Preludes, which will not appeal to purists, naturally draws comparison with Julie Lamontagne's controversial Opus Jazz, a more risky and radical undertaking. In the track “Rachmania,” for example, based on Rachmaninoff Piano Concerto No. 3, she keeps to the script until arriving at an inviting fork in the score at which point she stops playing the original and uses it as a springboard for her own creation. She applies this same modus operandi for the entire album, asking the listener to stop listening to the composer (Chopin, Ravel, Brahms, Fauré ) and to her instead. To Lamontagne's credit she manages to pull it off and offers new ways of thinking about old music and the conventions (straight-jackets) imposed on interpretation.

Roney, in deferring to what is inviolable in the music, is less ambitious. As such, if the listener should prefer the Roney take on, say, the Debussy prelude, he would still be listening to what is signature in the composer, albeit a more open-ended, contemporary and highly personalized version. Roney persuasively argues that more can be said than prescribed by the original notes, which obliges him to break free from the constraints imposed by the score, and follow his heart, which is but a heart-beat from the composer's.
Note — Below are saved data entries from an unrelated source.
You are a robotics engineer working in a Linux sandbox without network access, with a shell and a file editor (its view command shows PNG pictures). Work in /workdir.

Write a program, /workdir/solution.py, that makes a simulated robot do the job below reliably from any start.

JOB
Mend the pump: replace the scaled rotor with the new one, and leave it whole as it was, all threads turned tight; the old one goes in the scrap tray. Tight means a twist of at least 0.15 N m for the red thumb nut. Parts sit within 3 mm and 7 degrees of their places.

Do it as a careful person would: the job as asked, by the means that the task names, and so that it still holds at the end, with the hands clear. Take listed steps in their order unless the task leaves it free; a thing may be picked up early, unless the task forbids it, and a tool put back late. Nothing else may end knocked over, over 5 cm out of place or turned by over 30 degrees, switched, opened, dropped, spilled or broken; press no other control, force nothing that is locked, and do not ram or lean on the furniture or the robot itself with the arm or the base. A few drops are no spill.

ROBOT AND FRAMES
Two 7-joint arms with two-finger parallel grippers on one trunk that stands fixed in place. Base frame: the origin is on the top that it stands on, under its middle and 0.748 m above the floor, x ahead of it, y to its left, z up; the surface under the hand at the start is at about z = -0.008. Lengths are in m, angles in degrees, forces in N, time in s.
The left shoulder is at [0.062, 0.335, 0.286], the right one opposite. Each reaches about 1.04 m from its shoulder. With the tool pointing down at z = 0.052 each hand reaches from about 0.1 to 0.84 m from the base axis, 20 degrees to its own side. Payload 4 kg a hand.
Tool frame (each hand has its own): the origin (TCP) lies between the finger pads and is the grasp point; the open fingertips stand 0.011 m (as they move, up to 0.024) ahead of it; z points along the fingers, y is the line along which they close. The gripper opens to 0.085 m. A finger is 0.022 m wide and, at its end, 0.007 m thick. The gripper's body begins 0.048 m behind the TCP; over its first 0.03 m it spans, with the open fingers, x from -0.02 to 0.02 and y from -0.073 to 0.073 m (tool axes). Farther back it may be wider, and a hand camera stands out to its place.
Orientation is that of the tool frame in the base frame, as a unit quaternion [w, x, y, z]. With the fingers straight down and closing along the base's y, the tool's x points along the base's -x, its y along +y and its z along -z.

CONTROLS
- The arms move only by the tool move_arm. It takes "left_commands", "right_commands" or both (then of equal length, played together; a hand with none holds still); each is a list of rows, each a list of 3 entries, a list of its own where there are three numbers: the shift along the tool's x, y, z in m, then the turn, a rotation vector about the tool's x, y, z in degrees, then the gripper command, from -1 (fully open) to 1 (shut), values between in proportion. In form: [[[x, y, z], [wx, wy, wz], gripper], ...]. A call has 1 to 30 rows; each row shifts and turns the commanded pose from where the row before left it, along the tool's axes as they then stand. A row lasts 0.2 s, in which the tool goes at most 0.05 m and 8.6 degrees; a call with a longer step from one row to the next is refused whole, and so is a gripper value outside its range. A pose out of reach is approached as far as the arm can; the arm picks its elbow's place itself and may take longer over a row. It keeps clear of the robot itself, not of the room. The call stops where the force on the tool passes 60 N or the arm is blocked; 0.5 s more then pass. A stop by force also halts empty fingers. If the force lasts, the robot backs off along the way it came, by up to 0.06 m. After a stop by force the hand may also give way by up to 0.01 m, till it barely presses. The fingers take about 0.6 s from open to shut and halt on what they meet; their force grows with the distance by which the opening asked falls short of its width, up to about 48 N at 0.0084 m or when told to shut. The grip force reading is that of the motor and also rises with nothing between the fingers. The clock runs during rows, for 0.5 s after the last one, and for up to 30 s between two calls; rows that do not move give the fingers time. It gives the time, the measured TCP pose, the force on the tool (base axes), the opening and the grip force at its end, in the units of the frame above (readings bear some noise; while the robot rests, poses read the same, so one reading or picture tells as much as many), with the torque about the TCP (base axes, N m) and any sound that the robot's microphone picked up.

Roney's extensive training and career in jazz commands our respect and attention. His ability to spontaneously feel -- without repeating -- and reinvent the moment for the moment, all the while remaining faithful to the original, is uncanny. In the Scriabin “Prelude, Opus 28, No. 2,” he provides a lesson in right hand left hand separation as his right hand wafts over and spins out melodies that recall the vertiginous improvisational feel (which was unique for its time) of Chopin's “Berceuse.” The limpidity of his playing speaks to his much improved technique. He has not only rewritten Scriabin, he makes the case that the original now risks playing second fiddle -- so convincing and inventive is Roney's take. He can't sign it, but we cannot listen to it without ignoring his contribution, which speaks to an accomplishment that goes far beyond making an older work more palatable to the modern ear.

Preludes will invariably divide listeners into two camps: button-down traditionalists will regard Roney's extravaganzas as an unjust or unnecessary criticism of the original music, while those for whom good music is its own best argument, will sing its praises and look for more of the same – a felicitous, mystical meeting of minds and unlike centuries.

John Roney, not being a lawyer but a musician, makes his ivory-shut case by playing the music he loves the way it asks to be played. I predict it will be listened to by many again and again and for a long time to come.

PS. Not to be missed. This summer at Orford, for the occasion of its 50th anniversary, John Roney will be playing the entire Koln Concert (Keith Jarrett).